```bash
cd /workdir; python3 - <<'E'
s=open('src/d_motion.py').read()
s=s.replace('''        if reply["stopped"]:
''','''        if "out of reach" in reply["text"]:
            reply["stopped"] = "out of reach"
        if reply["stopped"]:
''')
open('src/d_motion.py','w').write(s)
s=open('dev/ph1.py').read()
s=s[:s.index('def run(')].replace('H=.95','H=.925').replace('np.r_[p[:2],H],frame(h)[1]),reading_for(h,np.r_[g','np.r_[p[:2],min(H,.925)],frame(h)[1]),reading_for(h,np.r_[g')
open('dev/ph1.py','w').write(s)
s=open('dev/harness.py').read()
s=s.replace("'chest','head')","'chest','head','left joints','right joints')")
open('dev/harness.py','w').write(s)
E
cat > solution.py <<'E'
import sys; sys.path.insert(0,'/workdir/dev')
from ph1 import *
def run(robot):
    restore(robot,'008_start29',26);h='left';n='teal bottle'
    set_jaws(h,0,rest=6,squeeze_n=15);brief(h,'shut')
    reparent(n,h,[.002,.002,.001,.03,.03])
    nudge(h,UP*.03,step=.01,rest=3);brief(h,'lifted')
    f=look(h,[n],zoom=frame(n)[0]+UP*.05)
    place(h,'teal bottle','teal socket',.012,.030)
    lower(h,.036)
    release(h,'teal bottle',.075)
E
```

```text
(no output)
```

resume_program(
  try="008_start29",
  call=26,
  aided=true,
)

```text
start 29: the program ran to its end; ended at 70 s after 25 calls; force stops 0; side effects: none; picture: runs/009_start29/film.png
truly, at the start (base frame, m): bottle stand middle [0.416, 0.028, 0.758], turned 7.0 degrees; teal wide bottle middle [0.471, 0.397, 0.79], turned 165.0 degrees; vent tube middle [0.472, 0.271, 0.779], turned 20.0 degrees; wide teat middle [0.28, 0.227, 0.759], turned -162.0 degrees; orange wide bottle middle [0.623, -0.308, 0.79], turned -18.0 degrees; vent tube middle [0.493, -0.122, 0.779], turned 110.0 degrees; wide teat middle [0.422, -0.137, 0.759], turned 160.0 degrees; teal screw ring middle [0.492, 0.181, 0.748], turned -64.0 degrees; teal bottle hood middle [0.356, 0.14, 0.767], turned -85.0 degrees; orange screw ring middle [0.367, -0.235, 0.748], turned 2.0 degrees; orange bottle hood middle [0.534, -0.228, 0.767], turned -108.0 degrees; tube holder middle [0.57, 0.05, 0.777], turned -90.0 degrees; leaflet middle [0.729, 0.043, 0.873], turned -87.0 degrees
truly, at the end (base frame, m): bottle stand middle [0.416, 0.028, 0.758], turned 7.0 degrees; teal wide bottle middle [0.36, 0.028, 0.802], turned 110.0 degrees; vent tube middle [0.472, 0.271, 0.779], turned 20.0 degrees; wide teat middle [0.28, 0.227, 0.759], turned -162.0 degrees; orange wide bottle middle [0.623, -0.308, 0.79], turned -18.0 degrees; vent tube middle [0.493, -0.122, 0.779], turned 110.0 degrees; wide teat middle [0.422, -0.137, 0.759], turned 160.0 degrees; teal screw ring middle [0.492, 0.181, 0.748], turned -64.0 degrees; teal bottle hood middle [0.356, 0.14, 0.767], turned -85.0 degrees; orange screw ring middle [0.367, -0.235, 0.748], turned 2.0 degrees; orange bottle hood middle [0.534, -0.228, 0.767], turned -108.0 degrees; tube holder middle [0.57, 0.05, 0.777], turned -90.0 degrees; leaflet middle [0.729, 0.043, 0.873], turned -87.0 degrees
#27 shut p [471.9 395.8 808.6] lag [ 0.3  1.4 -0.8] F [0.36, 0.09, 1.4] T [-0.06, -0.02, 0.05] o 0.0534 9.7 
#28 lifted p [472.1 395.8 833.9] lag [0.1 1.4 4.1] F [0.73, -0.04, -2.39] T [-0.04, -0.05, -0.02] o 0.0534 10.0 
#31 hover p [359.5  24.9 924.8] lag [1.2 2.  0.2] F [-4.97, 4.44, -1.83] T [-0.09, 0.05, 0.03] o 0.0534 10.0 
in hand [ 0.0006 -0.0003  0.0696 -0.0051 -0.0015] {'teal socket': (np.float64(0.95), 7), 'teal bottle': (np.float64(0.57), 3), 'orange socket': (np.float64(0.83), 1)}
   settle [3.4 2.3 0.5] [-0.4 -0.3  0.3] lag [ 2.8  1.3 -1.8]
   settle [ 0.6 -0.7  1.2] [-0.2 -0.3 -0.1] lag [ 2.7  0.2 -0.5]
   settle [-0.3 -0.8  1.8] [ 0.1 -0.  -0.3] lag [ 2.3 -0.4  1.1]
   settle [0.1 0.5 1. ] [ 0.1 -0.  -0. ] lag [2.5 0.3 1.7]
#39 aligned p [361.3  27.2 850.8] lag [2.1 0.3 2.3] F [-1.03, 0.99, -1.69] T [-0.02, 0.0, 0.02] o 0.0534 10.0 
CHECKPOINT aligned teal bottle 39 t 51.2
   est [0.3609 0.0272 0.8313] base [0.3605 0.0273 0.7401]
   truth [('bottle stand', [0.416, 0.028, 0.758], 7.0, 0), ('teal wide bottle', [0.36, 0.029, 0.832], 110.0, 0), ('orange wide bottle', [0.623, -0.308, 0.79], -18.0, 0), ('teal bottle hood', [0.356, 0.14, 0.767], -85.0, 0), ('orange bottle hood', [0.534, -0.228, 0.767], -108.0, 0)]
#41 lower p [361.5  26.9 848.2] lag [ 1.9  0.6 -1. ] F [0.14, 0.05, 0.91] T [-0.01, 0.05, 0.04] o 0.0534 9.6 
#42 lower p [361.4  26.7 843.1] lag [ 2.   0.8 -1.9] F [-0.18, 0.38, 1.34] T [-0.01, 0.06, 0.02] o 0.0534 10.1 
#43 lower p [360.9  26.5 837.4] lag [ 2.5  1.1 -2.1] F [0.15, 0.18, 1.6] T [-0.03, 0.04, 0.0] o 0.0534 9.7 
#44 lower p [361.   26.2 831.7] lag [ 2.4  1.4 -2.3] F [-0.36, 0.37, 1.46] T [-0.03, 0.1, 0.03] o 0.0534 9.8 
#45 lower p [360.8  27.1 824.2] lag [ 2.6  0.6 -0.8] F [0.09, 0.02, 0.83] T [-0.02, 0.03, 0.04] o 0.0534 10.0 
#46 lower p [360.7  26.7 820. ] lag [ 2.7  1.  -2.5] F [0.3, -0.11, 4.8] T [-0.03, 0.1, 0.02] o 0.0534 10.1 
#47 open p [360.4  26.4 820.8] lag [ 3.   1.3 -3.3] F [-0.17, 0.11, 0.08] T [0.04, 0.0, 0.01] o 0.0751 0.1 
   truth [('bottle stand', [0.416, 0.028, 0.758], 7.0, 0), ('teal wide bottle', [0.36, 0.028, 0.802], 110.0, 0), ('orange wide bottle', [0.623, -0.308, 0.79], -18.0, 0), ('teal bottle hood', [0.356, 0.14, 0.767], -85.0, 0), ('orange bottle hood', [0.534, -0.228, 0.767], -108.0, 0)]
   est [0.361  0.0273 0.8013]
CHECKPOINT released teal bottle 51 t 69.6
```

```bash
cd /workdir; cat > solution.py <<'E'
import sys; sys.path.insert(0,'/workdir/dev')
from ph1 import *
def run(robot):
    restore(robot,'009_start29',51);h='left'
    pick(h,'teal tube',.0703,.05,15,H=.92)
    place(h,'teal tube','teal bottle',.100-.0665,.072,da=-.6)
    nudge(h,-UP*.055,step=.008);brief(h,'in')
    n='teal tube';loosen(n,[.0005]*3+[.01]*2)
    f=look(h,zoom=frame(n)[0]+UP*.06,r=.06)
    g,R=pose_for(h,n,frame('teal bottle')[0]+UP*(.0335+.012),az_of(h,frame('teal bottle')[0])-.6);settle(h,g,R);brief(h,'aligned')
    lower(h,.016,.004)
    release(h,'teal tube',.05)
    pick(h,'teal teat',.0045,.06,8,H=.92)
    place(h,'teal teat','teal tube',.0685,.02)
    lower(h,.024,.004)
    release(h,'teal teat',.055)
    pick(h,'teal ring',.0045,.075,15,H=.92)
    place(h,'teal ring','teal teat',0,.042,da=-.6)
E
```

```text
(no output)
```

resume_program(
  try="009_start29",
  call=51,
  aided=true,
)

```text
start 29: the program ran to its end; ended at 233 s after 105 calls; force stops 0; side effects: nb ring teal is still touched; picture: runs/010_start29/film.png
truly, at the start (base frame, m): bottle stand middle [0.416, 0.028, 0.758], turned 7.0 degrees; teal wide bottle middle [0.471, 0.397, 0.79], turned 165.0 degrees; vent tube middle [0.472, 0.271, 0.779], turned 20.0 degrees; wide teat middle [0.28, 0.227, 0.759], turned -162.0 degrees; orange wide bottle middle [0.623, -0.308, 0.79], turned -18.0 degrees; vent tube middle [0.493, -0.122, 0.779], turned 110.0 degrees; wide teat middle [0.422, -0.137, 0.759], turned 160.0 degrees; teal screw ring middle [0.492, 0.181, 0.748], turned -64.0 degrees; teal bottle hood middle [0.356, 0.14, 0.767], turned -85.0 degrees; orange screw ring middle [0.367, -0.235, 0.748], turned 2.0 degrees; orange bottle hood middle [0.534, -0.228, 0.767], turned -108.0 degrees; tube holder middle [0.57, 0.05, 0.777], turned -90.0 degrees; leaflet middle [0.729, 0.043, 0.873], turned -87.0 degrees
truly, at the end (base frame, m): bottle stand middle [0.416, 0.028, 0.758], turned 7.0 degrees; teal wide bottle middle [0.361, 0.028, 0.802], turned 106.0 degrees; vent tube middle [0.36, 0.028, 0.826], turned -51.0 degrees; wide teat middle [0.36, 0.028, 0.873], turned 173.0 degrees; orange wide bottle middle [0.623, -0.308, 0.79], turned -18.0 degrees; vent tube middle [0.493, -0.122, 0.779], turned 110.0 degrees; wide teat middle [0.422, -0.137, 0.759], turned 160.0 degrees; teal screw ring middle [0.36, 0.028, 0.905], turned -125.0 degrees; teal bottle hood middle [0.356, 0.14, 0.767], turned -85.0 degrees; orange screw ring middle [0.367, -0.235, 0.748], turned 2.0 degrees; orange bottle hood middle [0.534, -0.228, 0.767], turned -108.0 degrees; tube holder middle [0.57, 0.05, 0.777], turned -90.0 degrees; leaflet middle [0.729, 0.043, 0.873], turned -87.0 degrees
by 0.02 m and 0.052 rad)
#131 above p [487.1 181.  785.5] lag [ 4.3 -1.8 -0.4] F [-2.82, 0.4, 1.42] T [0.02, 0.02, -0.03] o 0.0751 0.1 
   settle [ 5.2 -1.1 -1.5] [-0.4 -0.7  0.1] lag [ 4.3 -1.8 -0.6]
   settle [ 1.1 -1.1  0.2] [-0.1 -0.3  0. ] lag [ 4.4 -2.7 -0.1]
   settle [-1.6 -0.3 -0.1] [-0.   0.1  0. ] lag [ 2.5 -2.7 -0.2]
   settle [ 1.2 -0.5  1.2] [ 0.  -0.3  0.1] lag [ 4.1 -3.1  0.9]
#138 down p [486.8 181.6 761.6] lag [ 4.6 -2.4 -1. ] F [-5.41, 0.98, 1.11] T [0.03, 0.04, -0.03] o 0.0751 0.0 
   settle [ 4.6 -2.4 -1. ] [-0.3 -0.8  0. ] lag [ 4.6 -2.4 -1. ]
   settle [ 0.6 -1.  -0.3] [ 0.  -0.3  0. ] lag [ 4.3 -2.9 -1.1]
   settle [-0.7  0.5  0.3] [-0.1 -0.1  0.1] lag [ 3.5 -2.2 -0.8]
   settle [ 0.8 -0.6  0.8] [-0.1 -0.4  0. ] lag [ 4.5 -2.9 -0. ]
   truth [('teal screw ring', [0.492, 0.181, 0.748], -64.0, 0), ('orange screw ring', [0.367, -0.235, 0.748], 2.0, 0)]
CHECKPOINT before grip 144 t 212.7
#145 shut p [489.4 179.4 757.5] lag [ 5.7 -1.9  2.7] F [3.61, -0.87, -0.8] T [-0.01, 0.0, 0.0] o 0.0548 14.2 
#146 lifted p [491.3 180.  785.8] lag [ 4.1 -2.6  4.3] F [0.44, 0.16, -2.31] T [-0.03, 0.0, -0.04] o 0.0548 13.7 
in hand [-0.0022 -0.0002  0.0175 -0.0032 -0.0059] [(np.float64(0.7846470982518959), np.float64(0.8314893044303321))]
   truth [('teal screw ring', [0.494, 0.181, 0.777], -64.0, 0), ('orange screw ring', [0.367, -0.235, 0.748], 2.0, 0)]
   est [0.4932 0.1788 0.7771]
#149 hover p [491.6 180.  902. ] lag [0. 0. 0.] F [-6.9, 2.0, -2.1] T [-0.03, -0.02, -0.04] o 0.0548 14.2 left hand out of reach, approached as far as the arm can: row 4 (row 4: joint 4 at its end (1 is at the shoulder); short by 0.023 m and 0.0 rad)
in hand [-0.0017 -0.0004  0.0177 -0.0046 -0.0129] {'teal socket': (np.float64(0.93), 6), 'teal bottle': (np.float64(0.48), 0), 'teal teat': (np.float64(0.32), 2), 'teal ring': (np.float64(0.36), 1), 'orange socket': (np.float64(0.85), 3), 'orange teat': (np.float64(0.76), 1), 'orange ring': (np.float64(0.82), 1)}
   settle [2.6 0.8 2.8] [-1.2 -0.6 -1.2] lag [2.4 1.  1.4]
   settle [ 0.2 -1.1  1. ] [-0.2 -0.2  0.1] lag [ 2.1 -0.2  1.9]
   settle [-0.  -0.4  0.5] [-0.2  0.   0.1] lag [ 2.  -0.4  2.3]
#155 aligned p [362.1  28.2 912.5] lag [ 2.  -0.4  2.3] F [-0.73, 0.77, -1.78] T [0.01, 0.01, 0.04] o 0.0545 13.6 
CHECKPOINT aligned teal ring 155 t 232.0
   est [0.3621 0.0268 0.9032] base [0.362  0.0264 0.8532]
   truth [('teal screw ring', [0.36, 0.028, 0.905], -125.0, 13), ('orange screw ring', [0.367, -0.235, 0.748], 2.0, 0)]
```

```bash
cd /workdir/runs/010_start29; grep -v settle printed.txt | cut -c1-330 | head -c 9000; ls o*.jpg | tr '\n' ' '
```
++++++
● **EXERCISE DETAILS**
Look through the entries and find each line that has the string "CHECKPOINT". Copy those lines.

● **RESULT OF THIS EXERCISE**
CHECKPOINT aligned teal bottle 39 t 51.2
CHECKPOINT released teal bottle 51 t 69.6
CHECKPOINT before grip 144 t 212.7
CHECKPOINT aligned teal ring 155 t 232.0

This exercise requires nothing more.